于珊珊不可置信的盯着他,而后大笑,“我他妈的是在做什么白日梦,我真是瞎了眼。”

她笑的眼泪都出来了,最后眼神绝望的看着练淅,“这根本就不是什么说不得的,我从老头子那里套出了他妈是怎么死的,他老婆是怎么死的,这些东西爆出去了对他们也没有影响。”

刘征神智清醒了些,“你懂什么,这是巨大的丑闻,强迫,囚禁……。”

练淅根本没看他,一刀插进了他的脚背,“这完全构不成威胁,还有别的目的,说吧。”

刘征昏死过去,练淅眼神冷冰冰的看着于珊珊,“不说的话,刚刚怎么对他的,你也可以领教一下。”

“你对女人动手!”于珊珊气的胸口不住的起伏。

练淅冷笑,“作恶还分什么男女,性别在我这里可没有优势。”

“你,你难道就没有喜欢的人,如果她被这样对待……。”

练淅用匕首抵着她的咽喉,阴鸷的眸子如同嗜血般可怕,“我会让你们生不如死。”

于珊珊抖着不敢动,也不敢后缩,怕后缩被一刀刺穿咽喉。

“说,什么目的?”练淅拿开了匕首站起身。

于珊珊看了一眼昏死的刘征,最后嗫嚅着唇瓣,“练家这些年只手遮天,手中的势力遍布各地。”

“万龙会这些年一直在记录调查练家所为,也曾匿名报警过,但永远都是石沉大海,你们的钱权势力,没人不想要。”

“练家所为一旦公之于众,那是死一百次都不为过,不过没人敢站出来,敢为人先,才能得到那些,就如同当年的练家,也是敢为人先,才有了今日。”

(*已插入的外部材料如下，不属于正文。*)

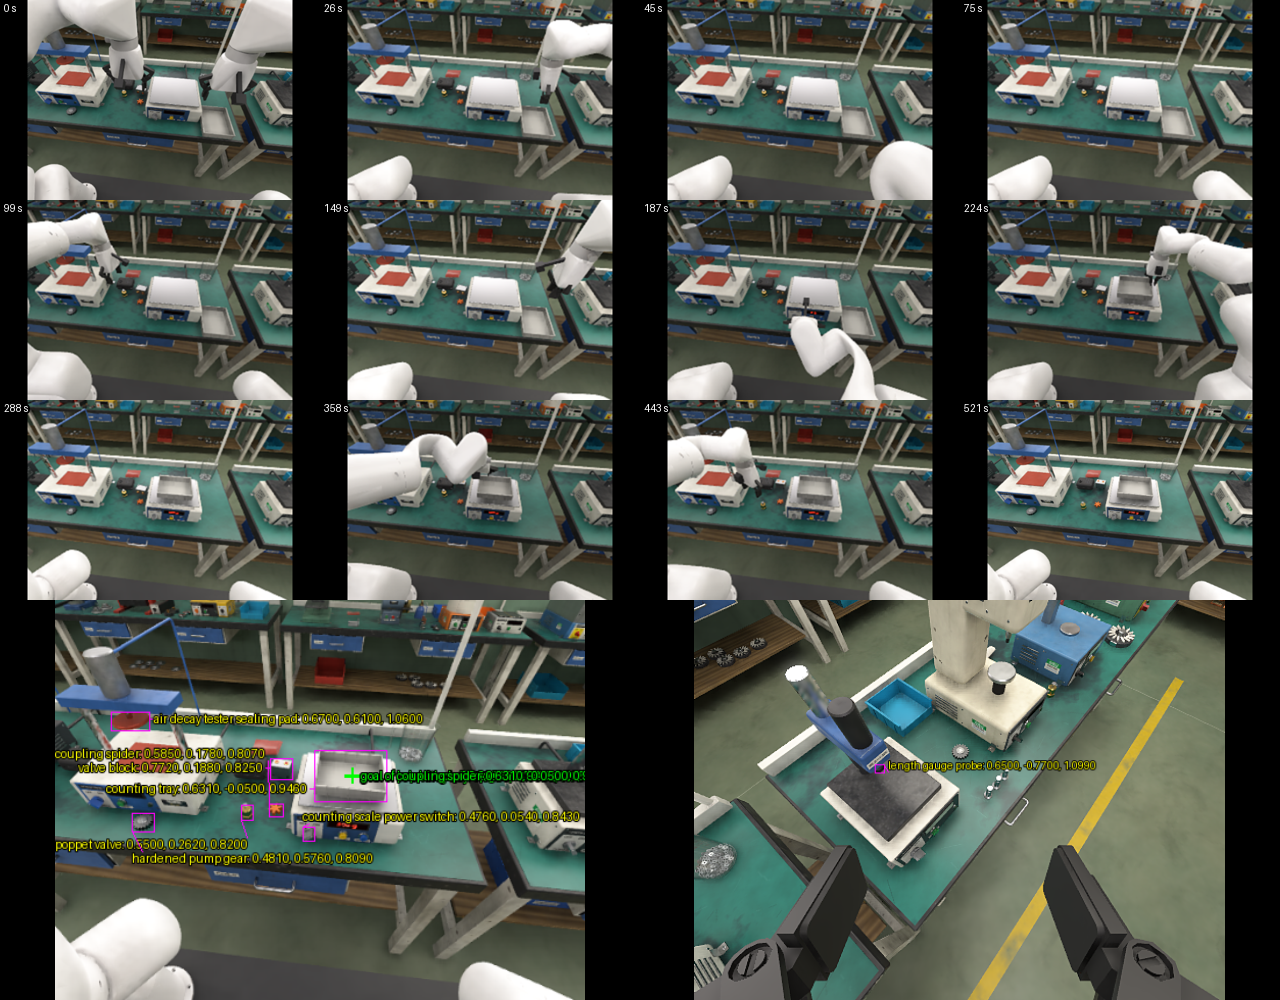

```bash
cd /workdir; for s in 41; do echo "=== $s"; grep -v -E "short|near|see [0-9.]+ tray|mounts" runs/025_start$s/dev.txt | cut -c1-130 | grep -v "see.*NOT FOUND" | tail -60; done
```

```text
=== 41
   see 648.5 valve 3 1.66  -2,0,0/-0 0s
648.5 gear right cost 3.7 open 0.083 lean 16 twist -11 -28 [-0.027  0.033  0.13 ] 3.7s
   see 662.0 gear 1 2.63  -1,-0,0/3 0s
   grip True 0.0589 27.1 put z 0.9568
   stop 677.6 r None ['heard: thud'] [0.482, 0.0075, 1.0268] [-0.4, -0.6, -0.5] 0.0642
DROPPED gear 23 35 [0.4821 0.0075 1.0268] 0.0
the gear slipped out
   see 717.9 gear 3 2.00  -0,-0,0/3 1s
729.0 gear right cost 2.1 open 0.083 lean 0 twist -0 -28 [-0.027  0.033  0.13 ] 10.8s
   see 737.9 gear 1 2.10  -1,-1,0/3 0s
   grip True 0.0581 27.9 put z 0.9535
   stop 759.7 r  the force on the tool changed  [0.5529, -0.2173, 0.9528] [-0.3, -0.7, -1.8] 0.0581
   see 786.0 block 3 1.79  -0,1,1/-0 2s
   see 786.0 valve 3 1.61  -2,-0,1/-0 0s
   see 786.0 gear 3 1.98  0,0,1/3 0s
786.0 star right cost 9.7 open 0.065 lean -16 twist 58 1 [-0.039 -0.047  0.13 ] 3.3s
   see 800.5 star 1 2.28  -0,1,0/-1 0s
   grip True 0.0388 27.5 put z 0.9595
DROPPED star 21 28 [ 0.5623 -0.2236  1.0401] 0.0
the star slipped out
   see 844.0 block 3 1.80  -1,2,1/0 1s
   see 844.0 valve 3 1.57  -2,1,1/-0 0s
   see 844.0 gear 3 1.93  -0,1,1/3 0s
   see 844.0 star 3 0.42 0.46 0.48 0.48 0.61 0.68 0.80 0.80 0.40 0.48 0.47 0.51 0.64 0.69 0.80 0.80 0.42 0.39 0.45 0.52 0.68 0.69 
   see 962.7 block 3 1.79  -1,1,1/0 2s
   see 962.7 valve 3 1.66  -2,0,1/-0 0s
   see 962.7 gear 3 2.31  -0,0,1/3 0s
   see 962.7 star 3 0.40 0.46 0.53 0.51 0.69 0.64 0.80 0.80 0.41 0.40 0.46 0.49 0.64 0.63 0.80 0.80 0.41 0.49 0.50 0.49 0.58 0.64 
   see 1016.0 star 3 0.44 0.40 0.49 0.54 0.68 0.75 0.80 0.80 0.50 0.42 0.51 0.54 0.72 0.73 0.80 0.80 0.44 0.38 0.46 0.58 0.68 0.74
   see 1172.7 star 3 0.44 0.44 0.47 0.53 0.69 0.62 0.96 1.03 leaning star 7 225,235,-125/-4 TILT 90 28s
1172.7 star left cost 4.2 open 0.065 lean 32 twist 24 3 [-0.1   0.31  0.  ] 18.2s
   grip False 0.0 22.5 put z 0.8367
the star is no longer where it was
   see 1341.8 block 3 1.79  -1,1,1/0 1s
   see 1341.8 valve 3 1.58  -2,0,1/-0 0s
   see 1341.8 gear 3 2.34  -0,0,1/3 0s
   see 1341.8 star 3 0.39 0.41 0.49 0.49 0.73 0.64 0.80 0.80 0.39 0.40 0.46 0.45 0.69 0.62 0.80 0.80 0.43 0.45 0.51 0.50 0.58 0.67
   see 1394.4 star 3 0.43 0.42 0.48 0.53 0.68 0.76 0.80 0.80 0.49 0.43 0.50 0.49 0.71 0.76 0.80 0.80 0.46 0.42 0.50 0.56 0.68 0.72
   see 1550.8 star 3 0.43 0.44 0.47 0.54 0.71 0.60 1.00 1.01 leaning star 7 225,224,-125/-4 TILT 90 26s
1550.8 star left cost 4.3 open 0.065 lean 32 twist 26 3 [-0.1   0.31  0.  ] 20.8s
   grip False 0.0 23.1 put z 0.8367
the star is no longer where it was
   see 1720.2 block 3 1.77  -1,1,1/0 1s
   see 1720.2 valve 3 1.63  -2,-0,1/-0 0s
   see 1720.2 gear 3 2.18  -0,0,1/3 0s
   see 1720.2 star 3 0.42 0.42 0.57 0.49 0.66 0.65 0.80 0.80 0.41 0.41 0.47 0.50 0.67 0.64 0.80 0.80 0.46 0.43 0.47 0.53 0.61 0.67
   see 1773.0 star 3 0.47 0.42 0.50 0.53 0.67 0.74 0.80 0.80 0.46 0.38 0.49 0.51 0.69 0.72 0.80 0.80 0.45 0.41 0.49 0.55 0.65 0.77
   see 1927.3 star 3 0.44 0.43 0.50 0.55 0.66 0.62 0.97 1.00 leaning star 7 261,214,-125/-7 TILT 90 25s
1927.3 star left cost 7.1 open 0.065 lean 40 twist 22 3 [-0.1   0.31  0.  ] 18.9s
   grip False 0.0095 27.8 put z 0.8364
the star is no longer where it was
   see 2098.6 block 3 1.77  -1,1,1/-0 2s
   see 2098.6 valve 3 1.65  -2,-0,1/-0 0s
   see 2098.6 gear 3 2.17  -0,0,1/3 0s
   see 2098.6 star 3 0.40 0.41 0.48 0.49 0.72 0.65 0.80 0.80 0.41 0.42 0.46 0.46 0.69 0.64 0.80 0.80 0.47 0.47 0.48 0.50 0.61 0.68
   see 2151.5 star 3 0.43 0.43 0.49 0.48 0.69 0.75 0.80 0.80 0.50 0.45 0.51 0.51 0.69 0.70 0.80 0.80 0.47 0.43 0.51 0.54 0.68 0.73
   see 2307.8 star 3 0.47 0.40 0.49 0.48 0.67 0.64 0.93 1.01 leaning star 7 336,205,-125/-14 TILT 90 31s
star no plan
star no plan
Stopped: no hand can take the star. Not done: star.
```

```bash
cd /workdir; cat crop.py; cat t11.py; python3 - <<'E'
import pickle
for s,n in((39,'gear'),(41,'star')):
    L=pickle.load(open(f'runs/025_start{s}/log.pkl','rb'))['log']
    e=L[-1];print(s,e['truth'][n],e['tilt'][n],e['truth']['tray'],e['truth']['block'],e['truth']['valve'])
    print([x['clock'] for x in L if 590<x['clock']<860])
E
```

“你们练家的事别人不敢曝出来,但是我们敢,现在的社会可不是你们以前那般,囚禁夺爱,血腥暴力,抑郁家丑这些字眼太吸引网民们了,而且一旦掀开一角,后面自会有人联手对付你们。”

于珊珊说的激动,眼中都是浓浓的仇恨之色。

练淅丢下匕首,擦着她的腿落下,钉在了地上。

于珊珊吓得哆嗦了一下,“你什么意思,我都已经说了,你……。”

练淅睥睨着她,眼底是明晃晃的嘲讽之意,“我逼供的人比你们万龙会的人都多,有没有撒谎,或是真假参半,你们的眼睛跟身体反应,比那张嘴诚实多了。”

“你怀疑我说的是假的?”于珊珊瞪着他。

练淅冷哼转身,“尽快把老头子弄醒,他跟这个女人说过什么话,叫他好好的想一遍,漏了什么重点,出了什么事,他就可以不用活着了。”

练文涛的死活他不在乎,也不会愿意为他讨回公道。但是正如这个女人所说,练家结仇太多,多的是人想要对付他们。

就算那些事不是他做的,但别人一样会将这些赖在他身上,实行连坐。

他毕竟,也姓练。

练淅走后,练振业挥手,练嘉恒就安排人进来,将他们两人拖走了。

练嘉恒微微低头,“老爷,万龙会的人不足为惧,怕是背后还有其他人协助。”

练振业拨弄着佛珠,“这件事按练淅的意思办。”

“先生那里……。”

练振业重复道:“按他的意思去办。”

练嘉恒道了声是,便扶着他起身。

练淅走出老宅,看了眼手机,这边已经快要天亮了,那边现在才至深夜。

罢了,这边的障碍扫清了,她回来了之后,去见她也就不用担心给她惹麻烦了。

……

巴黎。

走出Shining love办公大楼的几人不免有些垂头丧气。

宁予初神情淡淡看着手中的票,保镖们一如既往跟在她后面。

安盈雪回头看了一眼,才道:“那艾伯特是什么意思?明明看得出他满意这份合作,迟迟不签合同是什么意思?”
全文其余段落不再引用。